Post by tsh73 on Aug 3, 2023 14:06:16 GMT
follow-up to this thread
justbasiccom.proboards.com/thread/1025/help-learning-program
The base source is www.youtube.com/watch?v=n2L1J5JYgUk
Solved Example Back Propagation Algorithm Multi-Layer Perceptron Network by Dr. Mahesh Huddar.
Taken that video, implemented all formulas
It spits same numbers as in video (sans scientific formatting)
If you set number of passes big, output approaches target value (1)
Now, will it be of any help?
justbasiccom.proboards.com/thread/1025/help-learning-program
The base source is www.youtube.com/watch?v=n2L1J5JYgUk
Solved Example Back Propagation Algorithm Multi-Layer Perceptron Network by Dr. Mahesh Huddar.
Taken that video, implemented all formulas
It spits same numbers as in video (sans scientific formatting)

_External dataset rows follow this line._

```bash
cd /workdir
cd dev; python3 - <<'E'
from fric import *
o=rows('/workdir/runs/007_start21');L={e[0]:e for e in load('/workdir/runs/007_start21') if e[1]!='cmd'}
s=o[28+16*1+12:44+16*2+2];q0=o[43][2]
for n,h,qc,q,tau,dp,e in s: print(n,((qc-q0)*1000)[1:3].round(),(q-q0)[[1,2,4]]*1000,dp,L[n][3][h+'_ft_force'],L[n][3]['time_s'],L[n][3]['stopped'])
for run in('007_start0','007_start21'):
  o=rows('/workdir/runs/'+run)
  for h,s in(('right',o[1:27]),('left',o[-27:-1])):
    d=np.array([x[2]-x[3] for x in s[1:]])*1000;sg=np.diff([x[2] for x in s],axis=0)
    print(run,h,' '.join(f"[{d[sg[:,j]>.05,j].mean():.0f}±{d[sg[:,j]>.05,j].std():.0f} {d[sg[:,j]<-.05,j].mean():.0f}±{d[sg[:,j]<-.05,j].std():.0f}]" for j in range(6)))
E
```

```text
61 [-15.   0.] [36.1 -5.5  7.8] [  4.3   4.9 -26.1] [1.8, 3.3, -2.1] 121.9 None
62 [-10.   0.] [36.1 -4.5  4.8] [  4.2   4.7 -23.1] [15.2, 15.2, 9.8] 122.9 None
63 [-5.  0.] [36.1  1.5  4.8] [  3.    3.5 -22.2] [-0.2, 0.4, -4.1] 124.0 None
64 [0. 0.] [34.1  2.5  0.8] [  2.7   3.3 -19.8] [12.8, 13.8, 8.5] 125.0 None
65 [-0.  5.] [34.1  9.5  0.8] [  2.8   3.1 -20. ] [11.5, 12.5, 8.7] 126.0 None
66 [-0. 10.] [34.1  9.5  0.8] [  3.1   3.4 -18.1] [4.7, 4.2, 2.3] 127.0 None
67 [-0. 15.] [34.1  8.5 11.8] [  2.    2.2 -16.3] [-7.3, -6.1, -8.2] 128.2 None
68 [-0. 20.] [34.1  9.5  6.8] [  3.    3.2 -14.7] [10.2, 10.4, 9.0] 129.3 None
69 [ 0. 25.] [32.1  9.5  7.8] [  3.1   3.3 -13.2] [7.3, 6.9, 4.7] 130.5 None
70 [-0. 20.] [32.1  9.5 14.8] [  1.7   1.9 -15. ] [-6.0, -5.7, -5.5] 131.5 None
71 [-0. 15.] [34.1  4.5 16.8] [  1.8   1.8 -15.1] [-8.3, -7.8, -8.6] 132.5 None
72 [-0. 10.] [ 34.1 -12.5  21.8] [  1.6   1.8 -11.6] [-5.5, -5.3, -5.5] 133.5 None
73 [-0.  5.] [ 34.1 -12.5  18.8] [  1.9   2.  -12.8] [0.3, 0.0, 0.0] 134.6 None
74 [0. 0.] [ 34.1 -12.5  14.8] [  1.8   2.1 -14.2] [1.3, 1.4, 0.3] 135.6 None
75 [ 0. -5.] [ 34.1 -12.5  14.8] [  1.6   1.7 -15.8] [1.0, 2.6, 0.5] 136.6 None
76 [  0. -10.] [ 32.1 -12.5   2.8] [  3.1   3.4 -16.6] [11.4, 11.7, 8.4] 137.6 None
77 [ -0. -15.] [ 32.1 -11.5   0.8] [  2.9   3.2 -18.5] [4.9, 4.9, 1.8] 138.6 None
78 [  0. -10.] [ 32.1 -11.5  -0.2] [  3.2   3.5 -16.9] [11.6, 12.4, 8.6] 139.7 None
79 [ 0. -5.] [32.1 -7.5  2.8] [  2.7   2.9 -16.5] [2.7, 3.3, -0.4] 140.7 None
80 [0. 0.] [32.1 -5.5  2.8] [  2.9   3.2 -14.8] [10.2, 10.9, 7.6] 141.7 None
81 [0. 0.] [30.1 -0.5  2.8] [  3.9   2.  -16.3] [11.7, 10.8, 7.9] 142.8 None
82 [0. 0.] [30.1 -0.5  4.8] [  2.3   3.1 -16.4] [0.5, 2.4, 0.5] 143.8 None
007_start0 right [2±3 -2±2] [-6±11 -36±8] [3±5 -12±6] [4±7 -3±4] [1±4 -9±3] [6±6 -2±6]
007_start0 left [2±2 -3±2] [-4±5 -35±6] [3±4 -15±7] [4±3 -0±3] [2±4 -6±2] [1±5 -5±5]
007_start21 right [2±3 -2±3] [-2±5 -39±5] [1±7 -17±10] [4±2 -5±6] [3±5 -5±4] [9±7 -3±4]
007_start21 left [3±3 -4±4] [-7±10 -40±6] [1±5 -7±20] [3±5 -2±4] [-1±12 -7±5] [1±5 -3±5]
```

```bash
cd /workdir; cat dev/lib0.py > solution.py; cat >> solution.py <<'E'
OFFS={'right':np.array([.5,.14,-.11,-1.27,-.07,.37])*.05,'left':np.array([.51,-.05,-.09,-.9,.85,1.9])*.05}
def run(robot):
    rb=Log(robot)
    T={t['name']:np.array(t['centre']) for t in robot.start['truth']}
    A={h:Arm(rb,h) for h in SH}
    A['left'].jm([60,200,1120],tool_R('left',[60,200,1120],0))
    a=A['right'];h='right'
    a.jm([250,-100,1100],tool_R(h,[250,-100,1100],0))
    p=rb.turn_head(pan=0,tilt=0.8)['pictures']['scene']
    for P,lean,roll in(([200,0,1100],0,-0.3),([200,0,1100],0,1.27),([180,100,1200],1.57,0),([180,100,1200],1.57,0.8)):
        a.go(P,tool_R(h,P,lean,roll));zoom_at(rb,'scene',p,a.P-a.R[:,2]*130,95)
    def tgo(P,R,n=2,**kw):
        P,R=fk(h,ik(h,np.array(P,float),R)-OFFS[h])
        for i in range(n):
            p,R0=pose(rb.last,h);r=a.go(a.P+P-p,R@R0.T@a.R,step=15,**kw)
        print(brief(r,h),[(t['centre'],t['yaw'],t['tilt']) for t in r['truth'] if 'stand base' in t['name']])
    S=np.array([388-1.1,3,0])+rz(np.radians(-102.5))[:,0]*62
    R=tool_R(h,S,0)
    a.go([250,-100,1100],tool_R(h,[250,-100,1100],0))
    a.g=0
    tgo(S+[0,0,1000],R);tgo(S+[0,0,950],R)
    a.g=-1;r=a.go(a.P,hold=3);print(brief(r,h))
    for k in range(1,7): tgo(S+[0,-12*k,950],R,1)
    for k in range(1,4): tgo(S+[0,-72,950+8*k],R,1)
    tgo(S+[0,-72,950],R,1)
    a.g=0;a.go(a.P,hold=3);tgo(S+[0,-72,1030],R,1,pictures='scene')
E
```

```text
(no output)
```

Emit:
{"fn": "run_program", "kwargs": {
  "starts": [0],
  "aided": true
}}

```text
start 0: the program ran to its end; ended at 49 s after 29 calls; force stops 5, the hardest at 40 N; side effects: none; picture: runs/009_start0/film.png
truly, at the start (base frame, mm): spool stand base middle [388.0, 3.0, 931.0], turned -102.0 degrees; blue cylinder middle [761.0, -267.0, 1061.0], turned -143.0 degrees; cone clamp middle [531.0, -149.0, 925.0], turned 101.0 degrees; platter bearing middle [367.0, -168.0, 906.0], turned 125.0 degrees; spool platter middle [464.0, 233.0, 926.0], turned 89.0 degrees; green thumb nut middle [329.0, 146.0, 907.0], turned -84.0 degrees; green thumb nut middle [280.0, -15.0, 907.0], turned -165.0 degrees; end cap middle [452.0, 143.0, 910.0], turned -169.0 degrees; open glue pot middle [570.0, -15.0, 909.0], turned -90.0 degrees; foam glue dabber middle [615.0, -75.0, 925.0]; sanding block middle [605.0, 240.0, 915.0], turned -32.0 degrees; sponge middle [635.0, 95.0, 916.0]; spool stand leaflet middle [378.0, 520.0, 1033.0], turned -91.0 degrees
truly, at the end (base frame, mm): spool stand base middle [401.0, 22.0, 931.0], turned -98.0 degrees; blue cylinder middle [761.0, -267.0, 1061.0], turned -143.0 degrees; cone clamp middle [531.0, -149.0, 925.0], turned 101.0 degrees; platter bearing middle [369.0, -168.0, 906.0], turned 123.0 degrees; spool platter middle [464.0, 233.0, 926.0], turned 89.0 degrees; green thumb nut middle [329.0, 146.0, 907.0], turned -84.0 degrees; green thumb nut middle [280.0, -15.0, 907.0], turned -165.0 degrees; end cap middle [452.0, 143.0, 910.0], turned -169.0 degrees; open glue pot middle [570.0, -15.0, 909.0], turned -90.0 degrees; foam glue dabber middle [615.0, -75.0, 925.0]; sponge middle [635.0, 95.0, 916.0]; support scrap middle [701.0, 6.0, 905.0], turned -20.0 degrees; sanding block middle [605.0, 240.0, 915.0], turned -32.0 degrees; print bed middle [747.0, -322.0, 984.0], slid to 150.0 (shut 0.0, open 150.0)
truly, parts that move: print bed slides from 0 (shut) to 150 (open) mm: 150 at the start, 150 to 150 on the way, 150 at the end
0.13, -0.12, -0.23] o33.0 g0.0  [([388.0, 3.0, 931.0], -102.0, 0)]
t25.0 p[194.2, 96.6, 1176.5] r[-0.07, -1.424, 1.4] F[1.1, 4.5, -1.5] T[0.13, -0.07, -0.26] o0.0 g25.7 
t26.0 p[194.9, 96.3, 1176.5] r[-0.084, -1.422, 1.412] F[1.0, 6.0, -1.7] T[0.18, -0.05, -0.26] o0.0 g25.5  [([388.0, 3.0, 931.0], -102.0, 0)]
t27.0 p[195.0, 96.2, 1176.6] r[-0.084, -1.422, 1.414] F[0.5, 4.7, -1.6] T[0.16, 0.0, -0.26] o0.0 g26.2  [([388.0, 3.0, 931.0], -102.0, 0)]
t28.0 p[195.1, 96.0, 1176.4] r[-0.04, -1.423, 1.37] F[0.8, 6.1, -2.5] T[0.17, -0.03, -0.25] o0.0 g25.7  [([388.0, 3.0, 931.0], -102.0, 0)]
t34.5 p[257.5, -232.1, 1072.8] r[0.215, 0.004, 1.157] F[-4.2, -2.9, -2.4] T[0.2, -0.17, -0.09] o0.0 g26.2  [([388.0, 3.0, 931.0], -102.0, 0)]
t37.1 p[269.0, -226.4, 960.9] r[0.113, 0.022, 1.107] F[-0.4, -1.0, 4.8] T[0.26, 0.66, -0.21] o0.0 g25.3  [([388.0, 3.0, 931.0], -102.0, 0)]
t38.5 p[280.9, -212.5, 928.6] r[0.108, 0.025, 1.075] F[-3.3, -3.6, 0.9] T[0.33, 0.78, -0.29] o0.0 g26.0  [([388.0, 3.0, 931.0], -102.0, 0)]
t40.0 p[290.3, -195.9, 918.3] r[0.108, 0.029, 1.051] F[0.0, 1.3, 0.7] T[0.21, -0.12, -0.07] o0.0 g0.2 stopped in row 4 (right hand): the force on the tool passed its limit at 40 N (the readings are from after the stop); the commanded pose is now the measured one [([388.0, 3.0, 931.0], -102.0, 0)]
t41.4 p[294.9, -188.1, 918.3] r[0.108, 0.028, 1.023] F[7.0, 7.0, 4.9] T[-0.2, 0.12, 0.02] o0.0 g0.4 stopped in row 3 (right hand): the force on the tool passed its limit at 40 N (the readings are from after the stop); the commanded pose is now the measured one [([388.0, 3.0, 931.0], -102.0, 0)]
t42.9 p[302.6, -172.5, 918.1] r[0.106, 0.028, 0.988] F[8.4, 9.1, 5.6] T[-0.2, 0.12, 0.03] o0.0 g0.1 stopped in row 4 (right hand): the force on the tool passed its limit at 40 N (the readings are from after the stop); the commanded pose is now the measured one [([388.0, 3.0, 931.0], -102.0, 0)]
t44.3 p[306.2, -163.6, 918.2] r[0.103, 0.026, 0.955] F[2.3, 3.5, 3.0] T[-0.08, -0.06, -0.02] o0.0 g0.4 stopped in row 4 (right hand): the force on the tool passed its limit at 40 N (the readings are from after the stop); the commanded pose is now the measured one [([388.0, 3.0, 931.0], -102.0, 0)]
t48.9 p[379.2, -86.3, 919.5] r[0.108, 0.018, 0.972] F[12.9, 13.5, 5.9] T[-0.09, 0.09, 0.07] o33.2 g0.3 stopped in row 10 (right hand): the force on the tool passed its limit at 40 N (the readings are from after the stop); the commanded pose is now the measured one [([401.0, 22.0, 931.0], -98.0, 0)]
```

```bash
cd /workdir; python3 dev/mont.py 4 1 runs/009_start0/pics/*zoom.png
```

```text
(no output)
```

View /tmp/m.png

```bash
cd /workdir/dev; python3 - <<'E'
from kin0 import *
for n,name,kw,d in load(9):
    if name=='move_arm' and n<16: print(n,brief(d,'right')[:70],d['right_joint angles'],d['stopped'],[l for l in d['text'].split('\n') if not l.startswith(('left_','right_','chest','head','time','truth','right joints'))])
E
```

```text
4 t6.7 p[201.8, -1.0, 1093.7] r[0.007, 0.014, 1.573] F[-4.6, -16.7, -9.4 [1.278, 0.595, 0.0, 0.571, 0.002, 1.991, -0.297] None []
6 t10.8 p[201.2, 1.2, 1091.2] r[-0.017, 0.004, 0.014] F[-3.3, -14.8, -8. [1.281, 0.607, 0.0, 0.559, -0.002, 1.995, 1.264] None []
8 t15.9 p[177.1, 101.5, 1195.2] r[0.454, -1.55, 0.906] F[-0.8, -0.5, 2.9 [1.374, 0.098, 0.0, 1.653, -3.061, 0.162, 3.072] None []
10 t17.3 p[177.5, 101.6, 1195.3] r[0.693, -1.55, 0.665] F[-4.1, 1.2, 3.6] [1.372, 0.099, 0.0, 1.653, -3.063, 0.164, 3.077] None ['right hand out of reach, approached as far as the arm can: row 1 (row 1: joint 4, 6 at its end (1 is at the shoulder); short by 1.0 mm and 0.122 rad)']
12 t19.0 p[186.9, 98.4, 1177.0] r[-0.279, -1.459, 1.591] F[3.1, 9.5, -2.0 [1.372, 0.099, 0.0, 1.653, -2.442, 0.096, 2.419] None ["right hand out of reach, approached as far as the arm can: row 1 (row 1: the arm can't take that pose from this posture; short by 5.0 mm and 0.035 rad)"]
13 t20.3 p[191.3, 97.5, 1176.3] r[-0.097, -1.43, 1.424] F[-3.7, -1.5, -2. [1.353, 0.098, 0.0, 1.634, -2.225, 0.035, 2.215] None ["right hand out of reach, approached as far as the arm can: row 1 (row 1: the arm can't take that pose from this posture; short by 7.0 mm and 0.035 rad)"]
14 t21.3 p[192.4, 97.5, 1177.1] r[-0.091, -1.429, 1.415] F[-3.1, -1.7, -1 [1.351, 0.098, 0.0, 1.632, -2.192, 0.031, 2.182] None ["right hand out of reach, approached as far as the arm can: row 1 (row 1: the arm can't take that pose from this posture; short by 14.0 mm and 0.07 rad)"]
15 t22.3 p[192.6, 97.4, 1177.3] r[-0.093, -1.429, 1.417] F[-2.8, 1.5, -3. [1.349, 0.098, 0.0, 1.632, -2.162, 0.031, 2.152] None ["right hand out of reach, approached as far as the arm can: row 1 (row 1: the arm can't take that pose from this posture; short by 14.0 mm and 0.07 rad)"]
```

========== Pass 1 ==========
forward --------------------
a(4)=-0.7 O(4)=0.33181223
a(5)=0.1 O(5)=0.52497919
a(6)=-0.10453951 O(6)=0.4738889
Output is 0.4738889 Error=0.5261111
backward --------------------
delta(6)=0.13116908
delta(4)=-0.8724562e-2
delta(5)=-0.65420851e-2
dw(1,4)=-0.78521058e-2 w(1,4)=0.19214789
dw(1,5)=-0.58878766e-2 w(1,5)=-0.30588788
dw(2,4)=0 w(2,4)=0.4
dw(2,5)=0 w(2,5)=0.1
dw(3,4)=-0.78521058e-2 w(3,4)=-0.50785211
dw(3,5)=-0.58878766e-2 w(3,5)=0.19411212
dw(4,6)=0.39171154e-1 w(4,6)=-0.26082885
dw(5,6)=0.61974932e-1 w(5,6)=-0.13802507
b(4)=-0.40785211
b(5)=0.19411212
b(6)=0.21805217
========== Pass 2 ==========
forward --------------------
a(4)=-0.72355632 O(4)=0.32661034
a(5)=0.8233637e-1 O(5)=0.52057247
a(6)=0.61010722e-1 O(6)=0.51524795
Output is 0.51524795 Error=0.48475205
If you set number of passes big, output approaches target value (1)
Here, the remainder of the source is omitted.